En compagnie de l’OSM, deux Strauss valent mieux qu’un

Nikolaj Szeps-Znaider, nouveau directeur musical de l’Orchestre national de Lyon, nous a parlé brièvement en anglais en s’excusant ainsi : « Je ne parle pas encore français. Je vais apprendre. » Si Szeps-Znaider a pris le micro, c’est pour nous expliquer pourquoi l’ouverture de La chauve-souris de Johann Strauss avait remplacé la Danse des sept voiles de Richard Strauss en fin de programme. Cette raison est demeurée obscure en fin d’explication. Johann Strauss terminait le concert sur une note plus « champagne ». Deux Strauss valent finalement mieux qu’un.
Belle évolution
Il est agréable de voir que le changement de carrière du violoniste Nikolaj Znaider, qui vient de rallonger son nom pour l’occasion, s’opère de manière très positive. Il est musicalement plus inspiré et, techniquement à l’aise, se crée plus de marge de manoeuvre que ses collègues reconvertis Itzhak Perlman ou Maxim Vengerov.
Szeps-Znaider gère la Suite du Chevalier à la rose (la grande suite orchestrale, pas les « suites de valses ») très méticuleusement. Après un début qui manque de souffle et tient plutôt de la peinture minutieuse, le chef trouve vraiment l’élan, le ton et les textures des deux derniers tiers de l’oeuvre, avec des attaques de cordes subtiles. Dans le ton, Szeps-Znaider évite le côté liquoreux de la direction de Daniele Gatti avec l’Orchestre national de France, en visite à Montréal en 2011.
Ce goût sûr, notamment dans les transitions et le choix des tempos, se retrouve dans l’ouverture de La chauve-souris, très finement travaillée et esthétiquement juste.
Une inutile reprise
Après une ouverture de Berlioz très sonore, sans folie mais bien campée, Alain Lefèvre était le pôle d’attraction de la première partie, et du concert, pour bien des spectateurs présents. On aimerait dire de belles choses sur le pianiste, qui a choisi de jouer en rappel Les feuilles mortes,« pour une jeune femme trop tôt disparue », un geste humain sensible envers un membre de l’orchestre qui a perdu sa fille récemment. Mais nous ne sommes là ni pour saluer les décisions de box-office d’une institution ni pour enjoliver les choses.
Alain Lefèvre avait déjà joué le 1er Concerto de Tchaïkovski à Lanaudière en juillet 2016 et le résultat était médiocre. Nous avions alors écrit : « L’approche était plutôt retenue et prudente sans que l’on puisse deviner si le chef protégeait le pianiste ou si le soliste n’arrivait pas à bouger un orchestre passablement inerte » et pensions que Lefèvre n’avait pas ce concerto « naturellement dans les doigts ». Mais il faisait froid (13 degrés en juillet !) et l’orchestre constitué pour l’occasion était mené par un chef moyen.
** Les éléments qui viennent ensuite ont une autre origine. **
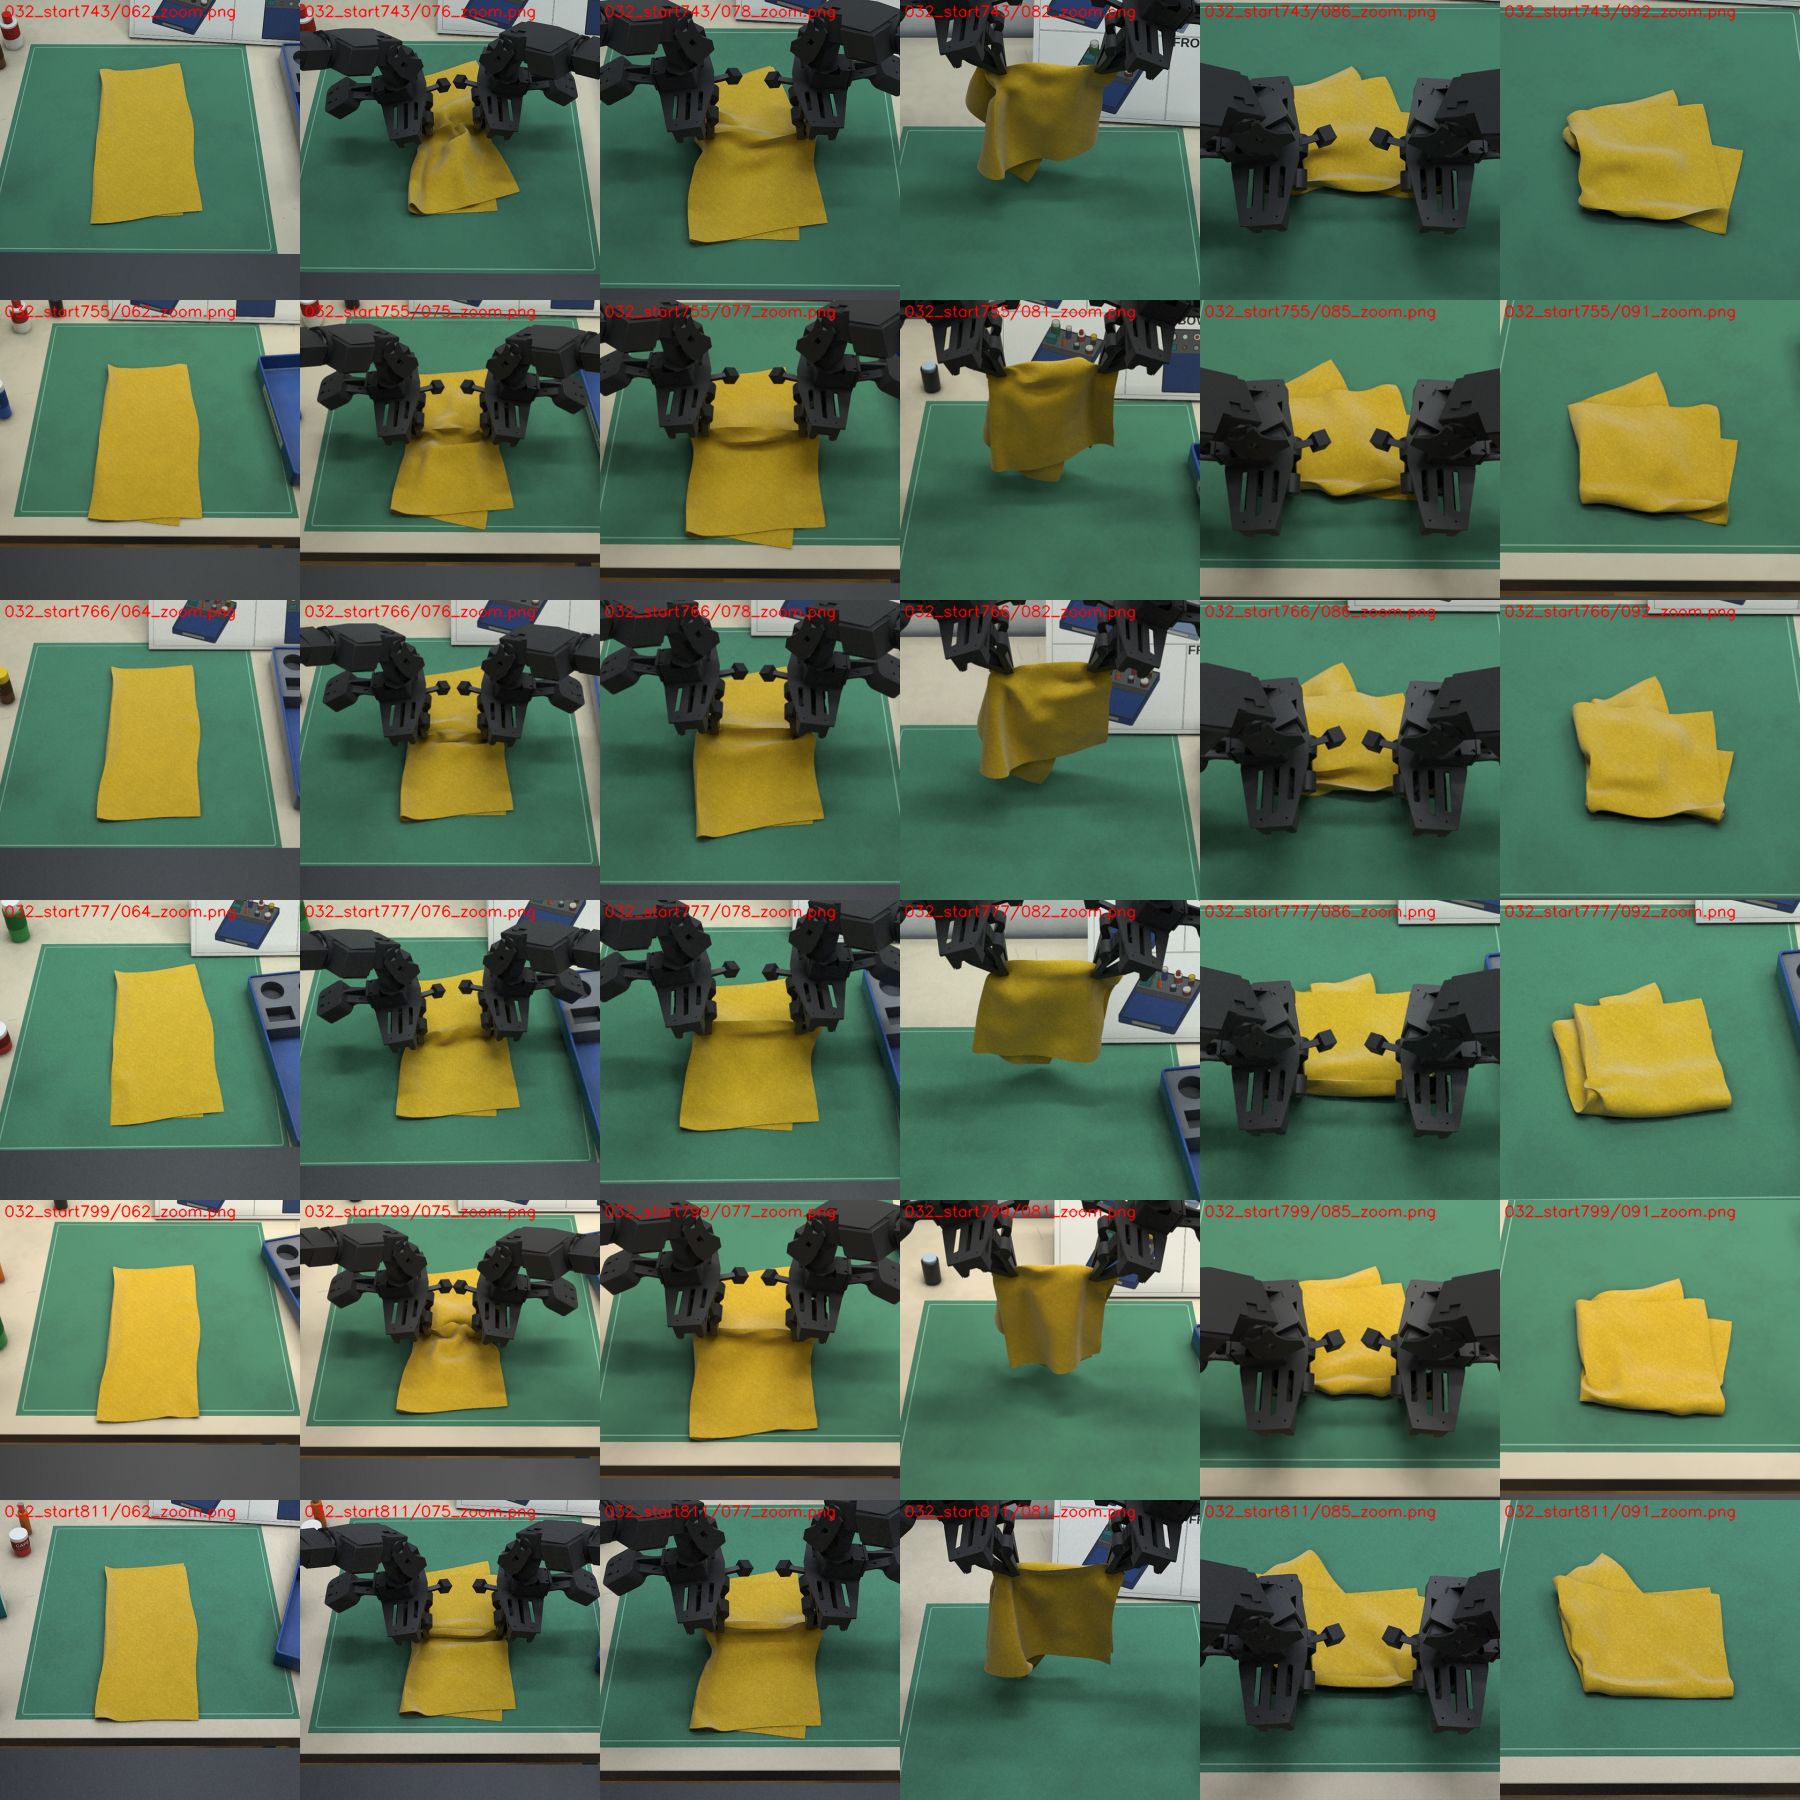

Allant au second de deux concerts à la Maison symphonique de Montréal avec l’OSM et un chef cadrant parfaitement les choses et voyant que les questionnements et problèmes sont les mêmes, qui plus est aux mêmes endroits, les doutes sont levés.
Le fuyant passage Prestissimo leggierissimo du 2e mouvement reste celui qui met Alain Lefèvre à plus rude épreuve. Tout comme dans les leggiero du 1er volet, c’est cette texture transparente qu’il ne parvient pas à traduire. Or elle est capitale ici, puisqu’elle permet temporairement à l’orchestre de passer devant le piano, qui ne fait que tisser des guirlandes autour de la phrase principale.
Il manque hélas tout un éventail de nuances (relevées ou uniformisées) et de toucher. En plus de 37 minutes (l’orchestre en avait hardiment annoncé 32, se fondant possiblement sur des concerts antérieurs de Martha Argerich !), la prudence et la massivité permanente tiennent-elles encore de l’interprétation, alors que l’oeuvre repose sur les strates de textures infiniment variées et des phrases dont la respiration est donnée par des soufflets dynamiques imperceptibles ?
Cette reprise n’a hélas rien apporté à l’aura du pianiste, même si elle a fait du bien aux caisses de l’OSM.